Article 280 of the Convention states that "Nothing in this Part impairs the right of any States Parties to agree at any time to settle a dispute between them concerning the interpretation or application of this Convention by any peaceful means of their own choice". In Article 281, the Convention provides that "If the States Parties which are parties to a dispute concerning the interpretation or application of this Convention have agreed to seek settlement of the dispute by a peaceful means of their own choice, the procedures provided for in this Part apply only where no settlement has been reached by recourse to such means and the agreement between the parties does not exclude any further procedure".

The Joint Statement between the People' s Republic of China and the Republic of the Philippines concerning Consultations on the South China Sea and on Other Areas of Cooperation issued on August 10, 1995, the Joint Statement of the China-Philippines Experts Group Meeting on Confidence-Building Measures on March 23, 1999, the Joint Statement between the Government of the People' s Republic of China and the Government of the Republic of the Philippines on the Framework of Bilateral Cooperation in the Twenty-First Century on May 16, 2000, the Joint Press Statement of the Third China-Philippines Experts' Group Meeting on Confidence-Building Measures on April 4, 2001, the Joint Press Statement between the Government of the People' s Republic of China and the Government of the Republic of the Philippines on September 3, 2004, and the Joint Statement between the People' s Republic of China and the Republic of the Philippines on September 1, 2011, all state clearly that China and the Philippines will solve disputes over territories and maritime rights and interests by means of negotiations between the two sides. Settling disputes peacefully through negotiations is not only China's policy, but also an agreement that had been reached by and between China and the Philippines.

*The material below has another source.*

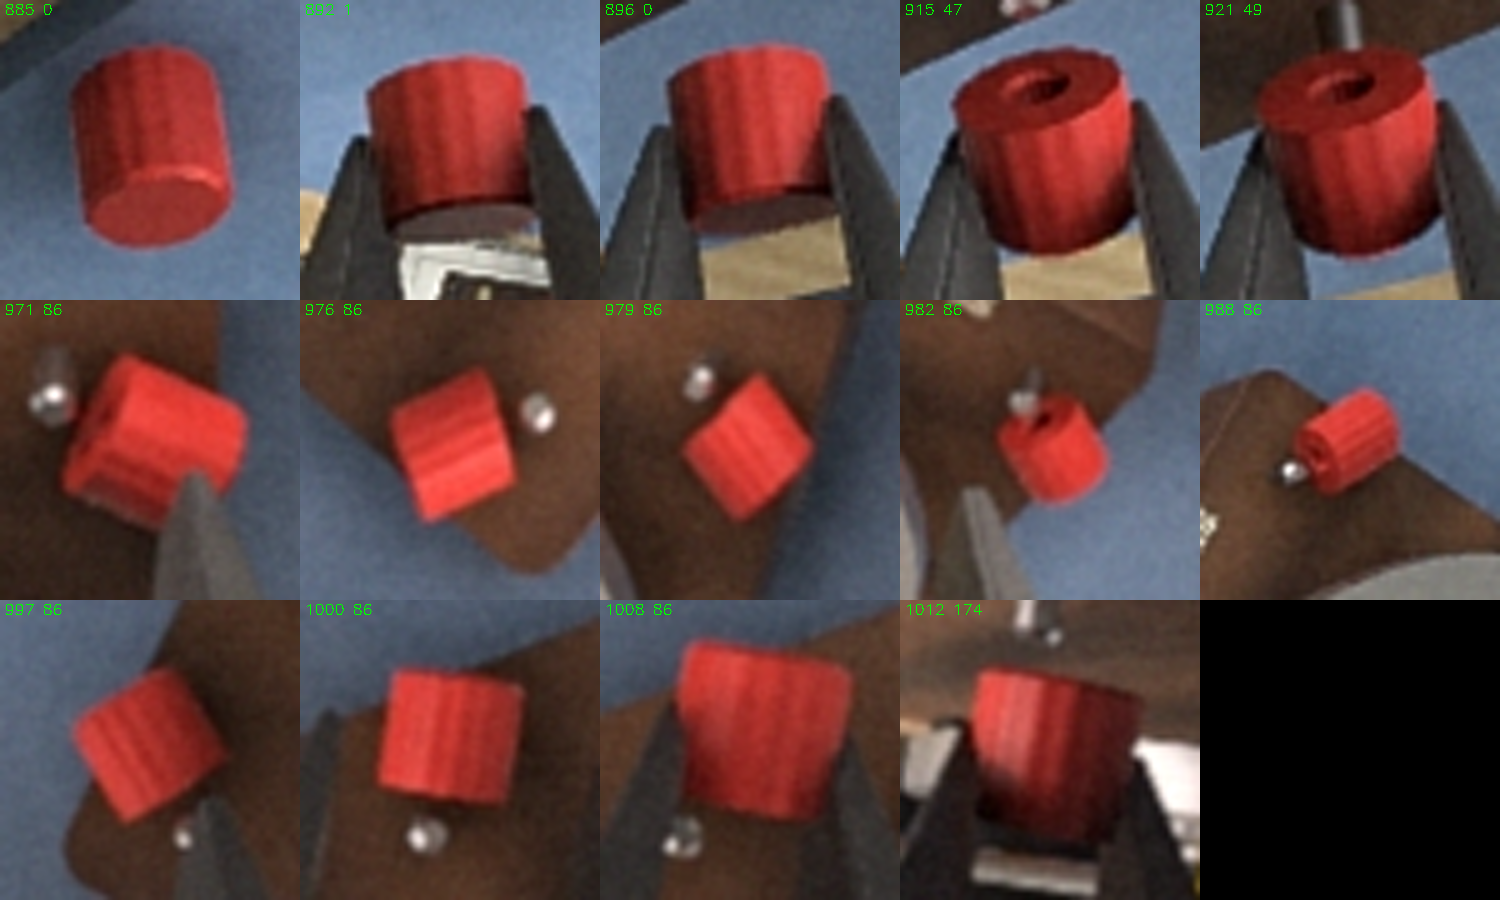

On November 4, 2002, the Chinese government and the governments of ASEAN countries, including the Philippines, signed the Declaration. Article 4 of the Declaration clearly states that "The Parties concerned undertake to resolve their territorial and jurisdictional disputes by peaceful means through friendly consultations and negotiations by sovereign states directly concerned".

Obviously, China and the Philippines had chosen, as agreed in the bilateral and multilateral agreements, to settle disputes through negotiations, without setting time limits for such negotiations. Given this, the disputes between the two countries in the South China Sea could have only been settled through negotiations, rather than having recourse to arbitration or other compulsory dispute settlement procedure. The Philippines broke its word and breached the basic international law principle of Pacta sunt servanda, so that its act of initiating the arbitration procedure is illegal and invalid.